Oh, and let trivia cut into work hours. Now is not the time to try and squeeze blood from a stone. Right now your goal is not necessarily to boost morale but rather to preserve as much of it as you can. Do the first couple of trivias from 4-5 on Fridays, and if people really love it you can consider making it after-hours. But if productivity is so low now anyway, why worry about that 2% of the week you’d cut into on a Friday afternoon?
The second thing you should do is give your employees something to look forward to, plan around, and anticipate. Tons of Disney trips and week-long jaunts to Europe have been canceled, but renting a house somewhere beautiful and isolated is still a viable vacation option.
Encourage your people to rent a house or go camping for a week. If you can, offer to have the company pay for one or two nights of the vacation. And try to schedule it as far out as you can — send people away to go see fall foliage in a cabin in Vermont. Help book an early spring Hudson River Valley rental house for an employee who you know loves hiking. Give them something to look forward to. Many might be unwilling to plan that far ahead; that’s why you incentivize them by offering to pay for the first night.

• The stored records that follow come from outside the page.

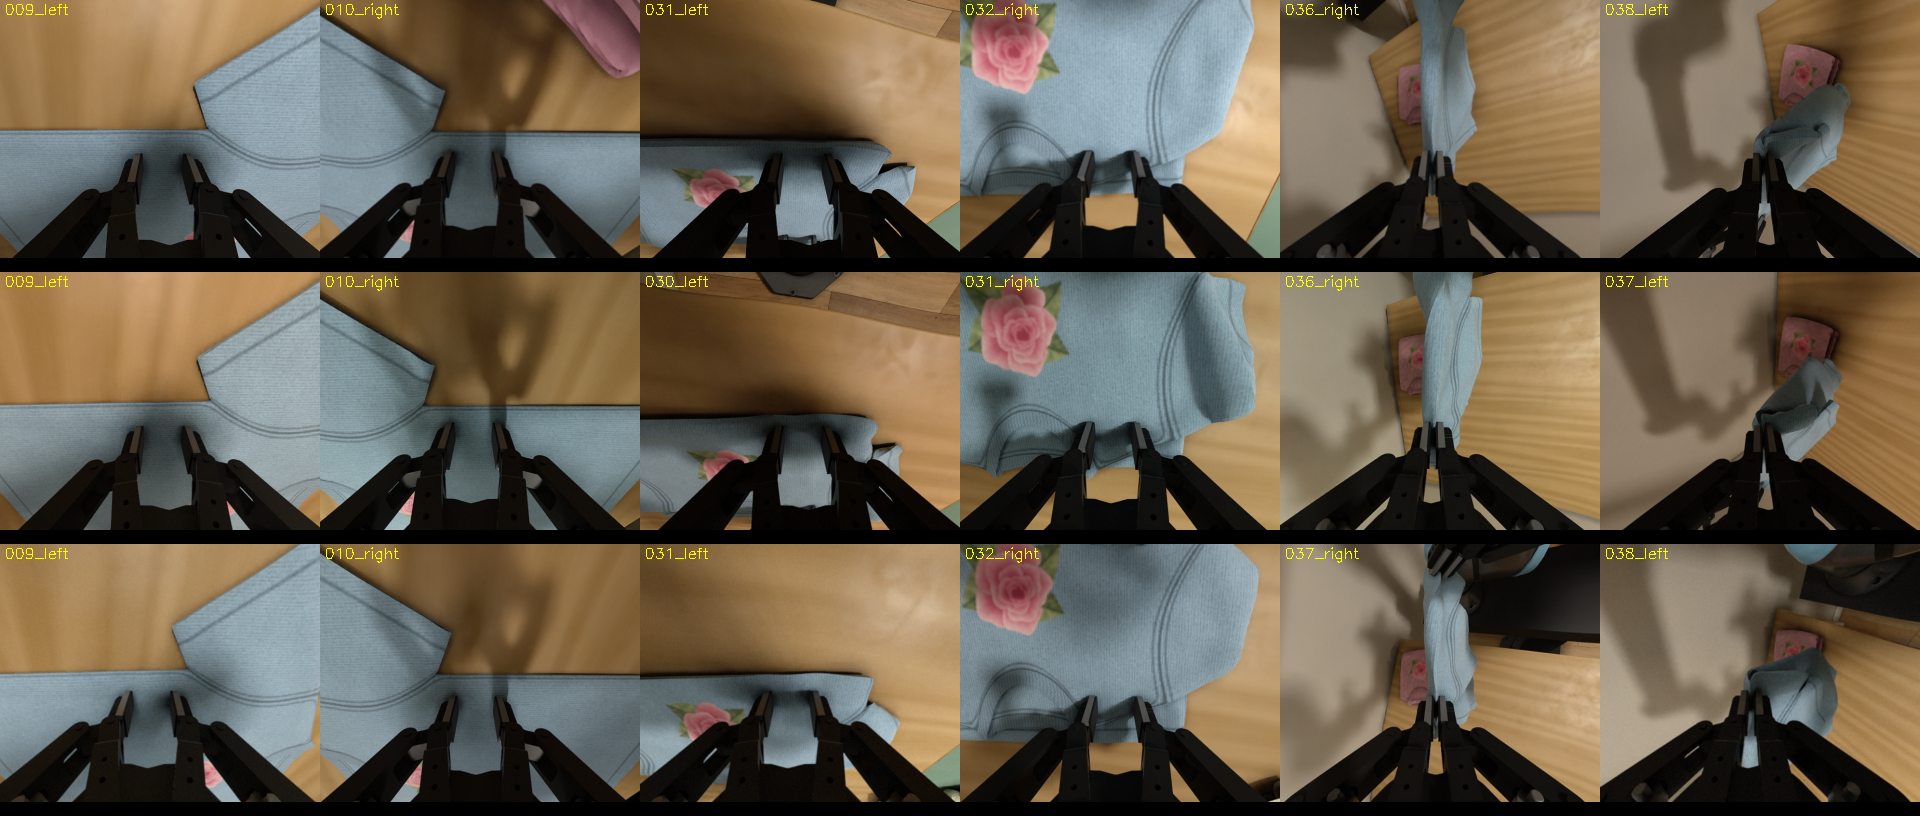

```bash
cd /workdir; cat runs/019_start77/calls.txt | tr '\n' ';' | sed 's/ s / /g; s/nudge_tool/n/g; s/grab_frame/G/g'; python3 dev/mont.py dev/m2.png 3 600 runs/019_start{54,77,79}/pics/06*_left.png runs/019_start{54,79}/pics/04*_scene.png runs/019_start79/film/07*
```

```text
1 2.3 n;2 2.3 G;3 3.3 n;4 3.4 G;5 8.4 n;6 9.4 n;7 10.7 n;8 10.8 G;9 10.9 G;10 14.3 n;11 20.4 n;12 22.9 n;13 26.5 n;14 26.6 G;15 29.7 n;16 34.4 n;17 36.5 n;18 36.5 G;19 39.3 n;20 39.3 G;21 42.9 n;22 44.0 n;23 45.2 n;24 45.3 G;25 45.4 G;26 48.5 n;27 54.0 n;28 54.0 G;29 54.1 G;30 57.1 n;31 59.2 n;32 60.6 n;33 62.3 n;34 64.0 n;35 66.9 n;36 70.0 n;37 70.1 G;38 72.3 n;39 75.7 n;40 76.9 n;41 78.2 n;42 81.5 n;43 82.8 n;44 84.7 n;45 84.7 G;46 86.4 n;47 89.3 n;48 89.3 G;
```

This isn’t easy, and it won’t get easier for a while. Schools reopening next month is a huge variable, and things may get worse then.
The most important thing you can give your team is understanding and support. I know that’s tough to do right now; you’re supposed to look out for the business and you need everyone to be as productive as possible. But everybody’s losing this year, not just you. If you hope to thrive when this is all over, you’ll need to have taken care of your people in the interim.
I Wish I Had Better Advice
This newsletter is called “CTO Worries”, not “CTO Solutions”. I discussed these topics with a group of CTOs last week, and this is the best we could come up with! If nothing else, take solace in the fact that nobody actually knows what they’re doing right now. There’s no guidebook. We simply have to rely on our experience and intuition.
We all seemed to agree on the core points though: for the duration of this pandemic we will likely need to take a more active role than usual in our employees’ personal morale. Typically, CTOs worry about team morale insofar as their relationship to their job goes; but a CTO managing a team of 30 simply can’t delve into individuals’ personal lives to help out. Now, you might have to.
You have to make the time to do these things, and you have to advocate for your employees moreso than you ever have. You’d have no problem shelling out $1000 to send someone to a conference; shell out that same $1000 to pay for a nature retreat instead! That simple act of generosity will simultaneously give your team something to look forward to and also show that you’re serious about supporting your people through this.